Last night I had talked to a few friends about a situation with my boyfriend(lets call him the less than hero). It was decided that I needed to talk to him. So I agreed. I called him(yeah broke a few rules). We had what I thought was a good conversation and had discussed seeing each other the next day.
I woke up today in a good mood, practiced for church(a song which we did not play), and went on my way. Got to church and each song featured someone playing dueling notes(if I were playing flats others were playing sharps and vice versa). When I hear what that sounds like, it always reminds me of chalk on a chalkboard. So, I was glad that church was finished for the day. I texted the less than hero(good afternoon because he had mentioned he would be sleeping in).
Two hours later the less than hero texts me back that it is cold(well, yeah and who cares). So as I am out to lunch with a friend, I just know what that means. So I text back that I know and I ask if he is going to stay at home. I also text and ask if he wants to reschedule. The less than hero says that maybe this would be a good idea. So I text back that I was looking forward to seeing him since I had not seen him for two weeks and that I am disappointed.
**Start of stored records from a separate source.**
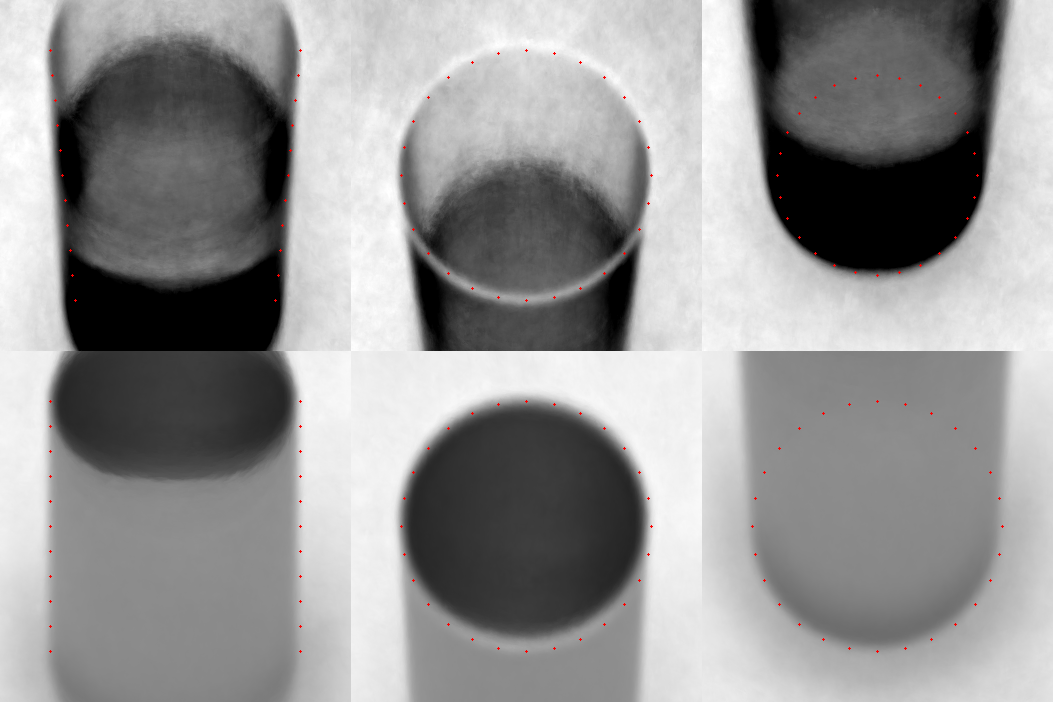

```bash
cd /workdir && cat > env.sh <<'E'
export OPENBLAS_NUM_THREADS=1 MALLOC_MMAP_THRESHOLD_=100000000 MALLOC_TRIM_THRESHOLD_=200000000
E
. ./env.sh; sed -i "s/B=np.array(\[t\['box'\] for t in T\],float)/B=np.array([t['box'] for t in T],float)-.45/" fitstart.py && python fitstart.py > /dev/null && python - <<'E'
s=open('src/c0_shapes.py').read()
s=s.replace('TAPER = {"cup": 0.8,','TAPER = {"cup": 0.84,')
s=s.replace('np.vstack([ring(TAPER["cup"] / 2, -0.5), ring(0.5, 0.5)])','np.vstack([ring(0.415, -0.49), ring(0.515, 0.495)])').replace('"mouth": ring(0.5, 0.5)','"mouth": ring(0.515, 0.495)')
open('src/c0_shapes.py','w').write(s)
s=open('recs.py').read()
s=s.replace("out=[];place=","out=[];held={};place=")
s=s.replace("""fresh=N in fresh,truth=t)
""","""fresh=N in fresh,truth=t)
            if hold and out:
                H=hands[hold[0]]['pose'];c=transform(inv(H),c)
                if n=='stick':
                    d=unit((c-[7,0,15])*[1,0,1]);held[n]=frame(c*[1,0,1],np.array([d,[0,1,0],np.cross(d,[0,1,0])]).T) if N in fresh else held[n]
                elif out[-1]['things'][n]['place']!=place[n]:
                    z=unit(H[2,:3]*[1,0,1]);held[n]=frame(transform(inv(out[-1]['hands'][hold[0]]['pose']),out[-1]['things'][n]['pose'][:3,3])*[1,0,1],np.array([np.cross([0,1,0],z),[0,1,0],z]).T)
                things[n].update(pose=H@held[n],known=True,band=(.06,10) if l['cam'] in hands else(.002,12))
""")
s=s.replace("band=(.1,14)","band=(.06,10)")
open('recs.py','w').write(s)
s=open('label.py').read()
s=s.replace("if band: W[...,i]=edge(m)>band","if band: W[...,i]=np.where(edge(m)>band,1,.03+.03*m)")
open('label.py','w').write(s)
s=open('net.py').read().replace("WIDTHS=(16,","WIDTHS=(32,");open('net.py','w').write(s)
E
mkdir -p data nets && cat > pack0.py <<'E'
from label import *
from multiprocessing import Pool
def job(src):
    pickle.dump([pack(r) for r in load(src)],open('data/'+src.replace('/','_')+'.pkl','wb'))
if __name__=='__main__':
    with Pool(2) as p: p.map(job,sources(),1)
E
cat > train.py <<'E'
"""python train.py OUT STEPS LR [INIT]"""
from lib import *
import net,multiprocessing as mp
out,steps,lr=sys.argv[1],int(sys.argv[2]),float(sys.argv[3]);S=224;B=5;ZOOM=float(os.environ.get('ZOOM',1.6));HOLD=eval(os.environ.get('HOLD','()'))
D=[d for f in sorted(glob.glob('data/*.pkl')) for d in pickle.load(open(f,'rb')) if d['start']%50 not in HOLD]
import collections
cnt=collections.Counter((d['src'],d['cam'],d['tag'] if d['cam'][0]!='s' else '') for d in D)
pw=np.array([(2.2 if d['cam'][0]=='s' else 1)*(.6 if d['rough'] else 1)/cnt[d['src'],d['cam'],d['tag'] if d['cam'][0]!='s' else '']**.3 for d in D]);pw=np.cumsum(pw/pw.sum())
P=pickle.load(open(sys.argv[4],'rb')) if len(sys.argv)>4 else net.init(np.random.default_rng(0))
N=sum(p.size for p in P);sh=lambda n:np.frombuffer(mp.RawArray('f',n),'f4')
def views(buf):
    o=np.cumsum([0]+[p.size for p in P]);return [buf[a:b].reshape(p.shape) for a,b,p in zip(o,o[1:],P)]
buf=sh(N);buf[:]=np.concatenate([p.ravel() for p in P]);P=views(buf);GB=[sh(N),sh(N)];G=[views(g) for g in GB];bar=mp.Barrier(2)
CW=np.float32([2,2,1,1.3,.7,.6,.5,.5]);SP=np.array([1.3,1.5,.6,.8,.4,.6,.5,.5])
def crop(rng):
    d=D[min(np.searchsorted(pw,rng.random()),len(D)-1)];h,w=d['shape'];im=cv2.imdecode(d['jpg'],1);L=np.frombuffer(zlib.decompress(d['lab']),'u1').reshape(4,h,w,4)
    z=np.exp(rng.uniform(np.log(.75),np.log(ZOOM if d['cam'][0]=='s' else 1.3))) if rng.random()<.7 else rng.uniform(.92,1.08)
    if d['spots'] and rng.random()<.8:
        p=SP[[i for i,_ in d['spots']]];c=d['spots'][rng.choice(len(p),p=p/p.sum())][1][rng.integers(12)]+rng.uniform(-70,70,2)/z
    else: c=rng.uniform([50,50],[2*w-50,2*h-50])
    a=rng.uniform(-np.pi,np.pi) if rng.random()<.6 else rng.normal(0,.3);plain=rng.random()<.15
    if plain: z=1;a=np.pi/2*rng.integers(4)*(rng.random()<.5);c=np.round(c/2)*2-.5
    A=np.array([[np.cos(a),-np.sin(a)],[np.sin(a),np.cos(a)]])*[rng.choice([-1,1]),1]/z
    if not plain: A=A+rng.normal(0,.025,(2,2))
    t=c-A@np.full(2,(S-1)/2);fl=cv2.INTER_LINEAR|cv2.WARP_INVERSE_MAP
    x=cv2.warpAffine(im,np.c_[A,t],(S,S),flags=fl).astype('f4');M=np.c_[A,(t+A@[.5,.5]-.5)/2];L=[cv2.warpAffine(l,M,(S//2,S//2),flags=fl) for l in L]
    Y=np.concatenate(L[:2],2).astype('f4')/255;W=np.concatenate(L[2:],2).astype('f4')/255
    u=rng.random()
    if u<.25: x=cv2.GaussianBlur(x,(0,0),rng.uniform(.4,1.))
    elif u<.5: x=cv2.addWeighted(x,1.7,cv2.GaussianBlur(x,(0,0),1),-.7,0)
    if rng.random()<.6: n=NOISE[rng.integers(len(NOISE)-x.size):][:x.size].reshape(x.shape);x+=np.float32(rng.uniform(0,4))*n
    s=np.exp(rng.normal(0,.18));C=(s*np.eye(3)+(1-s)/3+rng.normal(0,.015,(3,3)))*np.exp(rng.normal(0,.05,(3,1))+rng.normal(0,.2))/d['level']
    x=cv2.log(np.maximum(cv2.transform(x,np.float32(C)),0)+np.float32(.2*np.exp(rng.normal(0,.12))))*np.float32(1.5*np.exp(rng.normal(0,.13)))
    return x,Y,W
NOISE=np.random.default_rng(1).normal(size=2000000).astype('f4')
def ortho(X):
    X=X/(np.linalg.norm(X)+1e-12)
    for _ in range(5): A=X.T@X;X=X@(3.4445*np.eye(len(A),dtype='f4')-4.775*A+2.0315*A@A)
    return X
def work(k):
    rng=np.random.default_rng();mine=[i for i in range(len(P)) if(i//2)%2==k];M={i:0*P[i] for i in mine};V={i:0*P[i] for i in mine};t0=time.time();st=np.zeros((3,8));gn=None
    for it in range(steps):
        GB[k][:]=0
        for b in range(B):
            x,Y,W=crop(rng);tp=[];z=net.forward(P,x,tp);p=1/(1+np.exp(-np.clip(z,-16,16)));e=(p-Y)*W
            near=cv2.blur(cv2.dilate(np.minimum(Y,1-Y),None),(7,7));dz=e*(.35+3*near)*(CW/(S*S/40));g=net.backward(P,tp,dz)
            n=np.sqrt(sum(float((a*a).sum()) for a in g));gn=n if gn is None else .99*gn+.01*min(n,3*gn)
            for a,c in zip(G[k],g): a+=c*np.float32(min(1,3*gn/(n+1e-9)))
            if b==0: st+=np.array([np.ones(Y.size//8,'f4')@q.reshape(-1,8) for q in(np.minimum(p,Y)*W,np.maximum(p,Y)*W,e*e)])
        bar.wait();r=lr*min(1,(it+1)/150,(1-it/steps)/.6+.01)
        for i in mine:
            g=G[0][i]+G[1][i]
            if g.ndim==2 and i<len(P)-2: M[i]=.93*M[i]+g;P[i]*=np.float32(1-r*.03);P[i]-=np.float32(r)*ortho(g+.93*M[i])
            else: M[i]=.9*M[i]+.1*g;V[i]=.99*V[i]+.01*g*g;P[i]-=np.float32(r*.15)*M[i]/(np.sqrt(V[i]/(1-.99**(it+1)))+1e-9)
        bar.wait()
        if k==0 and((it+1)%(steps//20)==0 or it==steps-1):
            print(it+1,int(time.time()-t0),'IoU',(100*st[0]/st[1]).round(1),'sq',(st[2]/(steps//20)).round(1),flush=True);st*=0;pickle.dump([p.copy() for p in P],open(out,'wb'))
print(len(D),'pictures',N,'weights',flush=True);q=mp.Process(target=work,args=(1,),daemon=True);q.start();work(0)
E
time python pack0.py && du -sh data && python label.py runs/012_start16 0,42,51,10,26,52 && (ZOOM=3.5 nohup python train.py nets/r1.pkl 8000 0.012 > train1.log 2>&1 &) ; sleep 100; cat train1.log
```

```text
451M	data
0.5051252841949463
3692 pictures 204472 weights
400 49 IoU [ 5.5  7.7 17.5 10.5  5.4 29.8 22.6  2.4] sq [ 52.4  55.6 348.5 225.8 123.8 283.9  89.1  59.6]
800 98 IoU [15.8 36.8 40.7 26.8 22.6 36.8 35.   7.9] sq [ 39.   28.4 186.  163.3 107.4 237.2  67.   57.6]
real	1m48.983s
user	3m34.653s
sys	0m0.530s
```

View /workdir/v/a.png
Yeah, I guess it was silly to be disappointed because today would have been our two month anniversary(apparently that is a big deal to no one outside of my head). I was ticked off because I had not seen him and for the fact that I did more than a few things in the cold today. So I then accept that yes, this is the end.
I texted a couple of others. I decided that I would jump back into the saddle. I talked to a few people close to me who said that I was doing the right thing or not to throw the baby out with the bath water. I was also told that that is just how men think. All I could see in my head was six months or a year down the road and us being in the same position. Nobody has time for that. I also could see our seeing each other being once a month(not my idea of a good time).
So I am just going to do me. That’s pretty much all I can do. Then I heard of a few people who had died suddenly(one was a good friend). I cried. I read my devotional. I prayed. I have been thinking a lot. Now my thoughts are just basically that maybe I am not cut out for a relationship. There is no point in doing a ton of stuff for a person and investing in a relationship that isn’t there.
They say that when God shuts a door, another one opens. I think new doors are opening all of the time, they are just nothing that I would have expected. This is probably for the best. Because God’s ways are higher than my ways and his thoughts are higher than my thoughts.
I’m not completely giving up on relationships. I just know that I can’t rush after one. Also, actions do speak louder than words. I was just accepting the actions and trying to look on the bright side. But there is no point in being in a one sided relationship. So I figure if I pour my whole self into God, if He does have someone out there for me, He will work it out. No matter how impatient, mad, or sad I am. God knows what I need even before I ask.